Bidentate versus multivalent receptor binding

One major observation we made is that human-type specific HA is able to bind N-glycans on a glycan array as a single trimer, while the avian-type specific HA was unable to do so. However this avian-type specific HA is able to visibly bind as a single trimer to glycans on a tissue. This observation can be explained by looking at the interaction of a complex multi-arm glycan as present on the glycan array. Based on our previous modeling a human-type HA should bind far stronger due to its ability to bind two sites simultaneously (Fig. 7A) [7, 15]. Such binding can lead to orders of magnitude affinity enhancements. Geometric constraints preclude this binding mode for the avian specific HA, for which only the weak millimolar binding option remains, which is undetectable by microarray experiments (Fig. 7B,C). Nevertheless on a cell surface the glycan presentation is more dense and simultaneous binding to multiple HA binding sites becomes possible for the free avian-type specific HA trimer (Fig. 7D). Two features in the glycan are required for biantennary binding to a single HA. Firstly, the branches of the glycan must be long enough to span the distance between two RBSs without steric blocking by HA surface residues or by HA glycosylation. Secondly, the shapes of the termini of individual glycan branches (i.e. the shape generated by the α2–6 versus α2–3 linkage), must be such that they allow the sialic acid residues to fit correctly into each binding site as discussed by Ji et al. (see Supplementary Figure 2). Only α2–6 receptors in a curled anti-ψ conformation satisfy the terminal shape requirement for bidentate binding. Although the α2–3 oligosaccharides in the –gauche φ-conformation reach upward from the RBS rather than away, their spatial divergence from each other coupled with the orientation of the α2–3 linkage precludes biantennary binding (see Supplementary Figure 2).

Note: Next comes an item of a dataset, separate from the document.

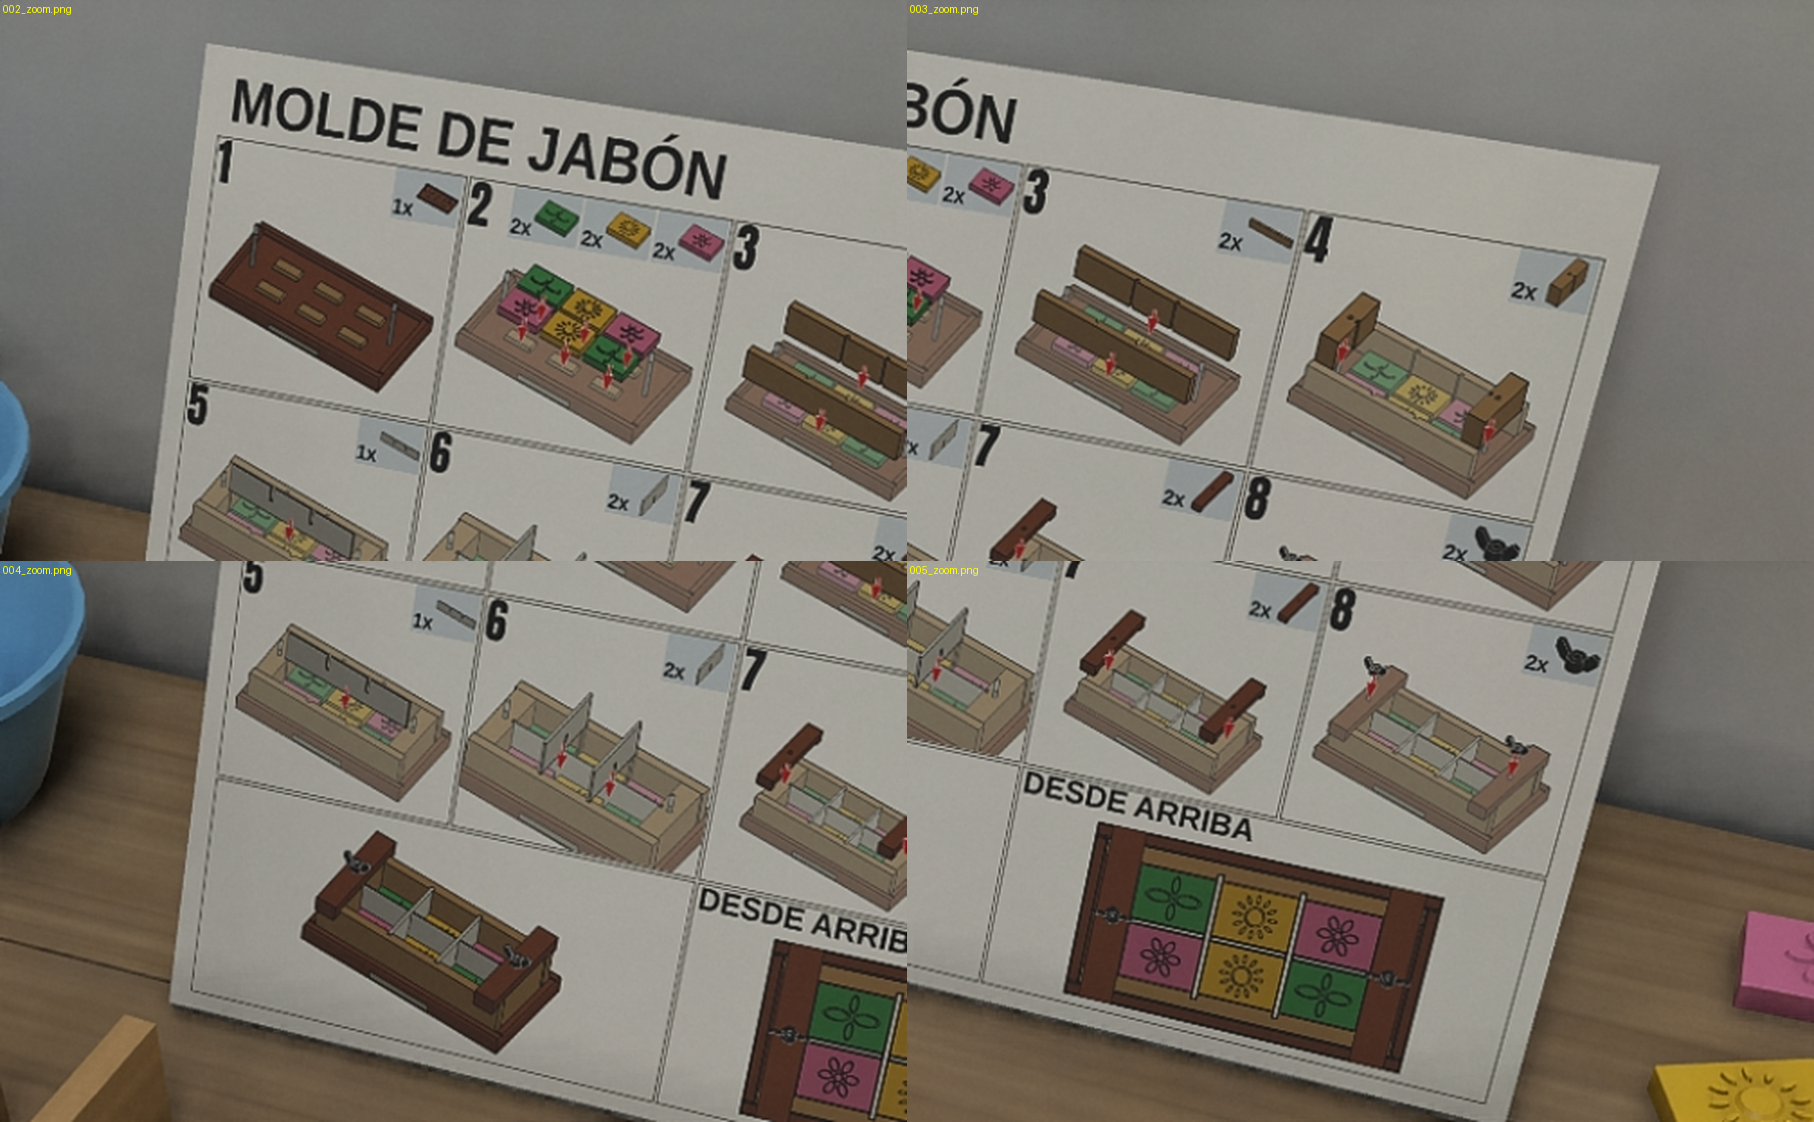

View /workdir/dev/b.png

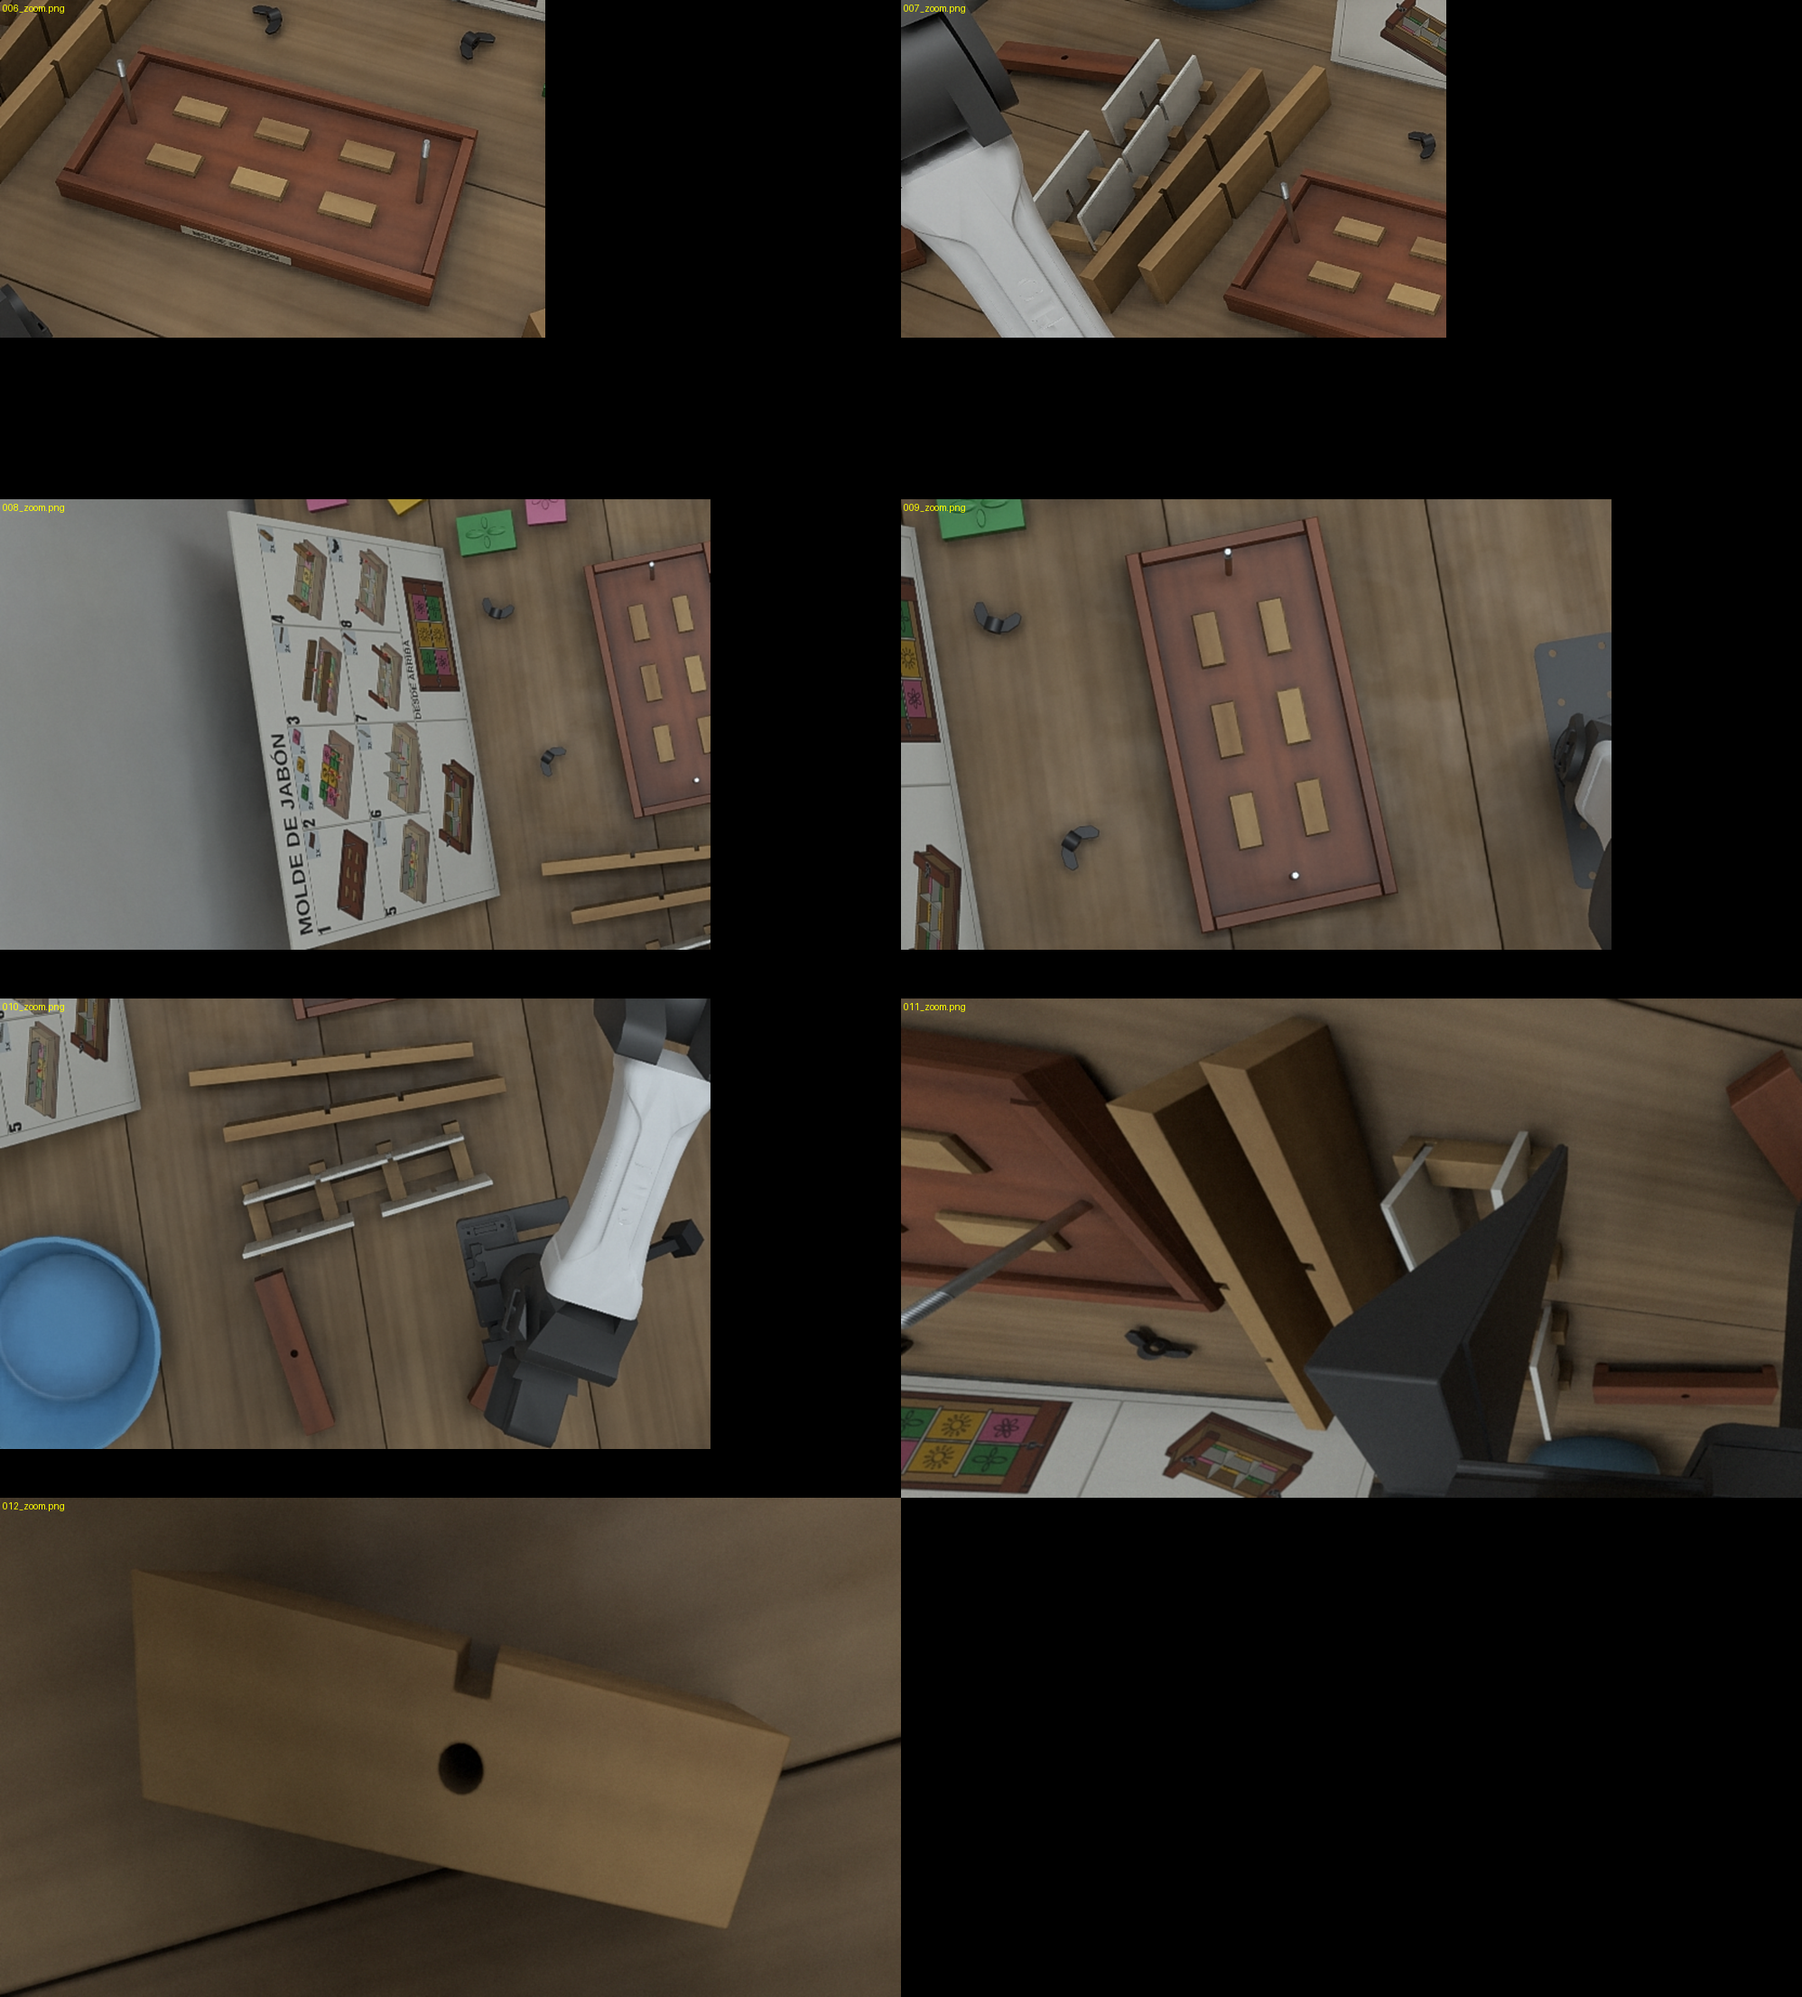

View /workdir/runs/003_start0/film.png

Figure 7: — The HA binding sites are colored cyan (to indicate multivalent binding) or red (no multivalent binding). (A) Bidentate binding of a HA to an α2–6 capped, branched N-glycan with three LacNAc repeats on each branch. (B) Bidentate binding is not possible between the equivalent glycan capped with α2–3 linked sialic acid and a HA, due to the different orientation of the sialic acid. (C) On a slide surface glycans capped with α2–3 linked sialic acid must be spaced correctly to form multivalent interactions with a HA, and no recruitment of the glycans is possible. (D) Multivalent binding of avian HA to glycans capped with α2–3 linked sialic acid may be possible on a cell surface, due to the higher density of glycans on cell surface glycoproteins (example shown is ICAM-1, with glycans attached to N-glycosylation sites). HA forms a multivalent interaction with glycans present on one ICAM-1 molecule, or between two different ICAM-1 molecules.

Discussion

In this study we generated fluorescent trimeric influenza hemagglutinins to study the intrinsic binding specificity of a single HA trimer. It was previously shown that sequential detection by antibodies fails to visualize binding to glycans [34], which was a motivator for us to create fluorescent hemagglutinins. Furthermore, it was previously shown that monomeric or trimeric HAs have low millimolar affinity for linear structures as e.g. measured by NMR [18, 19]. It was therefore interesting to observe that fluorescent HAs are able to interact with the more elaborate multi-arm N-glycans on a glycan-array. Since clear binding of a free HA trimer of human-type specificity was observed, strong support was obtained for a bidentate binding mode.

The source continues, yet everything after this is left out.